I am no fanboy. I usually buy AMD because bang/buck. This time I needed AVX-2 without having to tinker with experimental settings, which is the case with AMD+ANSYS.
HarkPtooie - Monday, February 1, 2021 - link
Ah - so the thing is that my CPU runs default as Intel intended it out of the box, whereas this review uses special motherboard settings that overdrives into a "use any power you need" zone where the max turbo runs all the time?Okay. That would explain things.
That Intel uses more power than AMD is not surprising since there is a substantial difference between 10 nm and 7 nm. And I am well aware that they cheat the numbers to look better - but that does not change the fact that nominally my 10700 draws about as much as my 3700X - and performs more or less equally. A bit faster single-thread, a bit slower multi-thread.
What this review amounts to is "If you reach inside your system and boost the shit out of your i7, it draws much more power than Ryzen." - why not go all the way and overclock them to 6 GHz and shriek about how the Intel draws 800W while the AMD only needs 600W?
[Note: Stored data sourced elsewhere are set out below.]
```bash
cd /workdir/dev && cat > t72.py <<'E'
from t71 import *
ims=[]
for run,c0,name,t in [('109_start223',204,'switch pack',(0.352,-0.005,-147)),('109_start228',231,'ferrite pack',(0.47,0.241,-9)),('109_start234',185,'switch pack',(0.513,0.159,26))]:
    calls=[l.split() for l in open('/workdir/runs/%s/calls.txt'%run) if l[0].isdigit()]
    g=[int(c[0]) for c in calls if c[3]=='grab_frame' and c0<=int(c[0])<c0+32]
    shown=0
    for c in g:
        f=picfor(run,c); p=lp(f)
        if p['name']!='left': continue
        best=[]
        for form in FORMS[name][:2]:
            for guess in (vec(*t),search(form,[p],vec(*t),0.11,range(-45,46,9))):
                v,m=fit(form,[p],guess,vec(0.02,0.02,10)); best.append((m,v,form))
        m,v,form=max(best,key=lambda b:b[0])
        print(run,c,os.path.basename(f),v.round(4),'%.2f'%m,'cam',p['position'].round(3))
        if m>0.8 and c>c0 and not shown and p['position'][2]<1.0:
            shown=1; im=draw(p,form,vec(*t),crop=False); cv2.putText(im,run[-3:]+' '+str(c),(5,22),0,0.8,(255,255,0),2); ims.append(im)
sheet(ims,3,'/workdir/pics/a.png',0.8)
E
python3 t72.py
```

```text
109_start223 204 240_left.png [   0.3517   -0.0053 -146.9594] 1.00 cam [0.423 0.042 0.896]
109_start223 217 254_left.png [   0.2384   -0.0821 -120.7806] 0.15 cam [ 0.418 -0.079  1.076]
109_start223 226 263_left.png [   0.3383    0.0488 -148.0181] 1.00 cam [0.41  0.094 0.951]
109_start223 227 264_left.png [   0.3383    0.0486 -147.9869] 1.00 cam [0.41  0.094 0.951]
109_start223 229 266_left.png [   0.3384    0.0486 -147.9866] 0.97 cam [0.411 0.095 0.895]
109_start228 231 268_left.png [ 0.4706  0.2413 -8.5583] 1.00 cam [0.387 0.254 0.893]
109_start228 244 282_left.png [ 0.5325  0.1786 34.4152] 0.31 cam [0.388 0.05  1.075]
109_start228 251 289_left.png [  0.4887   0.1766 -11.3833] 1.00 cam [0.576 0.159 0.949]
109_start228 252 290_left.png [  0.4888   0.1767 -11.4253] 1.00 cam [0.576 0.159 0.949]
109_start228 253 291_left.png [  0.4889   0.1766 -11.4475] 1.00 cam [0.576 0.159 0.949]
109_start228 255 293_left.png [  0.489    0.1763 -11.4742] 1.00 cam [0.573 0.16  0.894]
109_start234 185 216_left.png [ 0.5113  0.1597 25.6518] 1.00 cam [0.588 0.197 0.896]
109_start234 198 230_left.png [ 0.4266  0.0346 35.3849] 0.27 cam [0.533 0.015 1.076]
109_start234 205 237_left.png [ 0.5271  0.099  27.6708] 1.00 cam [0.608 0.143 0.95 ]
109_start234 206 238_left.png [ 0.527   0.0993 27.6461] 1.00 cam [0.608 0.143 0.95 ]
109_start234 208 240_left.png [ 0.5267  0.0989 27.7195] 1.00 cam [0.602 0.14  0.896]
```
Everett F Sargent - Monday, January 25, 2021 - link
What MB are you using and/or can you set PL!/PL2 in your BIOS settings? The article is suggesting that on higher end MB's, or some such, the PL1/PL2 settings are set to infinity or can be changed in the BIOS settings (even on a non-K CPU). PL1 is 125W so it appears that your MB has that limit.Everett F Sargent - Monday, January 25, 2021 - link
OK, made a mistake, the i7-10700 has a PL1 value of 65W and a PL2 of 224W and a PL1 Tau of 28s (those appear to be nominal or default values). Still curious as to the MB and accessible BIOS settings. Also is there any system software to see these settings (e. g. like AIDA64). TIAHarkPtooie - Tuesday, January 26, 2021 - link
I did not set any PL. The systems are default except for the RAM speed with is set by XMP to 3000 and 3200 MHz respectively.Should I interpret it as "during certain settings, the i7 can be made to consume vastly more power than it does by default"? That seems contrived.
All I know is that their power consumptions as measured for the whole system are roughly on par during conditions where incidentally the i7 also outperforms the Ryzen in single-thread applications. It is not a bad CPU.